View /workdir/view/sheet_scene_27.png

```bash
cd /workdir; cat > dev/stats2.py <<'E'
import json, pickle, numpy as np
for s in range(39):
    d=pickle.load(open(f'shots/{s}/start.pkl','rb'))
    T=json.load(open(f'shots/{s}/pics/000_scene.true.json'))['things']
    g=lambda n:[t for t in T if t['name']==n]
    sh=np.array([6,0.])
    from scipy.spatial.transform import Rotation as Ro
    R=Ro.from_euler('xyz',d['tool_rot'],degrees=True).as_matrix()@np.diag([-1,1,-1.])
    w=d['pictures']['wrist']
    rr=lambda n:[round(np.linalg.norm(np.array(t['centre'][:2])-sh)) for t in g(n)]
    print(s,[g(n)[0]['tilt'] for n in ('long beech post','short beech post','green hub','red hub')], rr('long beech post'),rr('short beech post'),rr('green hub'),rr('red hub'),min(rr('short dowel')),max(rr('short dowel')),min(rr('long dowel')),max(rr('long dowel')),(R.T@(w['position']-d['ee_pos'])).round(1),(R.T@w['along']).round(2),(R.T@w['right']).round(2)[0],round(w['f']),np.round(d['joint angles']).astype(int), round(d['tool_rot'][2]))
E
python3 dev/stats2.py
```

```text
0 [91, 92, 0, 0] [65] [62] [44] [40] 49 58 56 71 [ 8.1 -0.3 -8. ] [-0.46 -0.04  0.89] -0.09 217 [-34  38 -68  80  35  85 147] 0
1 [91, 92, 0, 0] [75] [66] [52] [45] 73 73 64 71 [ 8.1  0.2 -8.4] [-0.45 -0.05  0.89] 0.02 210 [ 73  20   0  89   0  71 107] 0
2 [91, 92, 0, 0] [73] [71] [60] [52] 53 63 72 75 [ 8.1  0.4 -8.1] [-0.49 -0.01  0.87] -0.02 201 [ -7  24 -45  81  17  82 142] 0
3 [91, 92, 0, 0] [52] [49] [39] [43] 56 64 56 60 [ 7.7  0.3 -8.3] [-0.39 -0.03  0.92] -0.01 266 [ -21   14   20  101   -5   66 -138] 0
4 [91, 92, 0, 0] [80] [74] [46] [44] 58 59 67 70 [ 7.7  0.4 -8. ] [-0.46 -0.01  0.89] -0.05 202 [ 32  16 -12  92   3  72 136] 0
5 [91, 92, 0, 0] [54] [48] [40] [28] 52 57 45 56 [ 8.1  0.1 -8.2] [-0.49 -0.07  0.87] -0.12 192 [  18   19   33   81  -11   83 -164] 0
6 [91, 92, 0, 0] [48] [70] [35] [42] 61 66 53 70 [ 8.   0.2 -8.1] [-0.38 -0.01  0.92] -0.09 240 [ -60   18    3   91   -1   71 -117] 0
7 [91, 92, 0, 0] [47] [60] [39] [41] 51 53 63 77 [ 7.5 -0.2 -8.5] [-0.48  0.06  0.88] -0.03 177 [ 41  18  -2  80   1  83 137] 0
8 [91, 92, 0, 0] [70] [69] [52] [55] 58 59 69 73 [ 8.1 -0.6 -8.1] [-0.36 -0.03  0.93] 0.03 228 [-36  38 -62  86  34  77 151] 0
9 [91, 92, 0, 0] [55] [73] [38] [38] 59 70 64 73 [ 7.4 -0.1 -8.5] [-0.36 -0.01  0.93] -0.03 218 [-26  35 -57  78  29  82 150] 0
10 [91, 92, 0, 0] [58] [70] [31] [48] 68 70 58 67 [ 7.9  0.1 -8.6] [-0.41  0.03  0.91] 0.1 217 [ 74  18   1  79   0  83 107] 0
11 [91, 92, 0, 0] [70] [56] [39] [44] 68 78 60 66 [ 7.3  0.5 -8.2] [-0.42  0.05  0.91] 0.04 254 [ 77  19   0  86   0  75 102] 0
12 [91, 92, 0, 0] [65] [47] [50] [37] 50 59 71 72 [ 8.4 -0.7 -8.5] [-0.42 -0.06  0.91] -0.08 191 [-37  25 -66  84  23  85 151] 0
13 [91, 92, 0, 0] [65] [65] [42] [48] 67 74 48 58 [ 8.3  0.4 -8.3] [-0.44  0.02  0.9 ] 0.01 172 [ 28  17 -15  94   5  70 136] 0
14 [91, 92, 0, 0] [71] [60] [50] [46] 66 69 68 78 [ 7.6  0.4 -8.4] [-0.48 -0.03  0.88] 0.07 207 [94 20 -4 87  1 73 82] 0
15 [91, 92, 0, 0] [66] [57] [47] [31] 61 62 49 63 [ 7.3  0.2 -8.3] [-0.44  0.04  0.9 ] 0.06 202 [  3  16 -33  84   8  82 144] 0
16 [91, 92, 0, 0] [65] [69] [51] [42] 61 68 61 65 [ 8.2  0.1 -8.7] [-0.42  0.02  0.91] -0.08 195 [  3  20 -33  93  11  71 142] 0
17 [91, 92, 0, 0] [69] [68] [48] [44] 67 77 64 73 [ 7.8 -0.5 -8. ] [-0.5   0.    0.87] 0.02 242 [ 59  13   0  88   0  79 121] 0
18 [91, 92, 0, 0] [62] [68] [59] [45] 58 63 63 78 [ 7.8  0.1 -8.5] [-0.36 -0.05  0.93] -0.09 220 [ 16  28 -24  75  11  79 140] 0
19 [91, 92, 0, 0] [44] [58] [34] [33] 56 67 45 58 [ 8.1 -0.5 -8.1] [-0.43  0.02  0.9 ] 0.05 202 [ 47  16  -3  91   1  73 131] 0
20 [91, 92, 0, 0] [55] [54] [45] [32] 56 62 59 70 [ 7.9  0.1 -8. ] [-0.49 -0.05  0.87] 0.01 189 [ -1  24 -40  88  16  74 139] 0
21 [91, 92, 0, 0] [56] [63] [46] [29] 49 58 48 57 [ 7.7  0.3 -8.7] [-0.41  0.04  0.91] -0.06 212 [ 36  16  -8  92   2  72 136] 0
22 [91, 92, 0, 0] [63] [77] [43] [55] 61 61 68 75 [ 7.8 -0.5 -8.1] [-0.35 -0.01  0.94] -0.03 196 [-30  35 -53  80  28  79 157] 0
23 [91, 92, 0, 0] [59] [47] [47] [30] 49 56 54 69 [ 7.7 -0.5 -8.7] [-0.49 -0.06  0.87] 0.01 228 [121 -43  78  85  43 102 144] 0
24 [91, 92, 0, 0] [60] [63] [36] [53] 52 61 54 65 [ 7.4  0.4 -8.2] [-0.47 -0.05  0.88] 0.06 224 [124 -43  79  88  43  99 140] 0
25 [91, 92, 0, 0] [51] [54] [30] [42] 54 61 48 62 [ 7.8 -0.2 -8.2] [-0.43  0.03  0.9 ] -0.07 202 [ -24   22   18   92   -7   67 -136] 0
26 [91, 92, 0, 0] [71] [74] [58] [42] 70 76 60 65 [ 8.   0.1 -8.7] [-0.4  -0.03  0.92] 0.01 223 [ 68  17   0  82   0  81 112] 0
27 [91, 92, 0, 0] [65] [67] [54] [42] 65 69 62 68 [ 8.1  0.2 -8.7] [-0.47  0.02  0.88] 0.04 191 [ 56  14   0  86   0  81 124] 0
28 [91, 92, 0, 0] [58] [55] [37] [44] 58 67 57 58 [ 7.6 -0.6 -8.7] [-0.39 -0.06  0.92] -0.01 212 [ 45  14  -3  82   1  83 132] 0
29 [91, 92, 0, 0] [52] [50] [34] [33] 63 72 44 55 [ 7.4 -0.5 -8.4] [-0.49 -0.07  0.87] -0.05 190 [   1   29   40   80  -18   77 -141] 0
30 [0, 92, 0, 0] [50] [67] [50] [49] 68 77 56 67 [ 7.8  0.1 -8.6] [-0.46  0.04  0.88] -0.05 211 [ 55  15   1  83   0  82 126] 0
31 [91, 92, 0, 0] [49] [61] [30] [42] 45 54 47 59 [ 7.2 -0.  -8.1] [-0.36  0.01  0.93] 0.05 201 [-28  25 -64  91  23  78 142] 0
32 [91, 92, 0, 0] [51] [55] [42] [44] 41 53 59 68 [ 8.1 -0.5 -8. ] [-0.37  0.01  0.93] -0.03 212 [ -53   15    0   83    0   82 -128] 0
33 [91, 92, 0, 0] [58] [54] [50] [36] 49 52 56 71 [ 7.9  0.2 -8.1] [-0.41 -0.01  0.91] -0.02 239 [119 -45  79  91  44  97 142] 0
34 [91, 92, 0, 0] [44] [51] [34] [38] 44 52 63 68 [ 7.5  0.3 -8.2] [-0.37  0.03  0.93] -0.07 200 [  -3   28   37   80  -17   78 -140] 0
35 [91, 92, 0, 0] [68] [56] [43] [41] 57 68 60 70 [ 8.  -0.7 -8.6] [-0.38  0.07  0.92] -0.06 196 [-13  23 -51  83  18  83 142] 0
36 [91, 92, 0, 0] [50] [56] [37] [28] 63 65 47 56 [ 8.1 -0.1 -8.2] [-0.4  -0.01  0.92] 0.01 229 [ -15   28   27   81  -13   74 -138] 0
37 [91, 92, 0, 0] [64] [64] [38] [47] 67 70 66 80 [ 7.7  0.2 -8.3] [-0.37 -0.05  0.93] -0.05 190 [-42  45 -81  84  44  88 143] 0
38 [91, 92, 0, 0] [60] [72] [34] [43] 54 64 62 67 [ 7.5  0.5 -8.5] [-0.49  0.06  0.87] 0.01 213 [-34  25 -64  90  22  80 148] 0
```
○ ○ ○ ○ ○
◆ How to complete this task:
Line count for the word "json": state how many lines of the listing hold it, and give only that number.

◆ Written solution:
2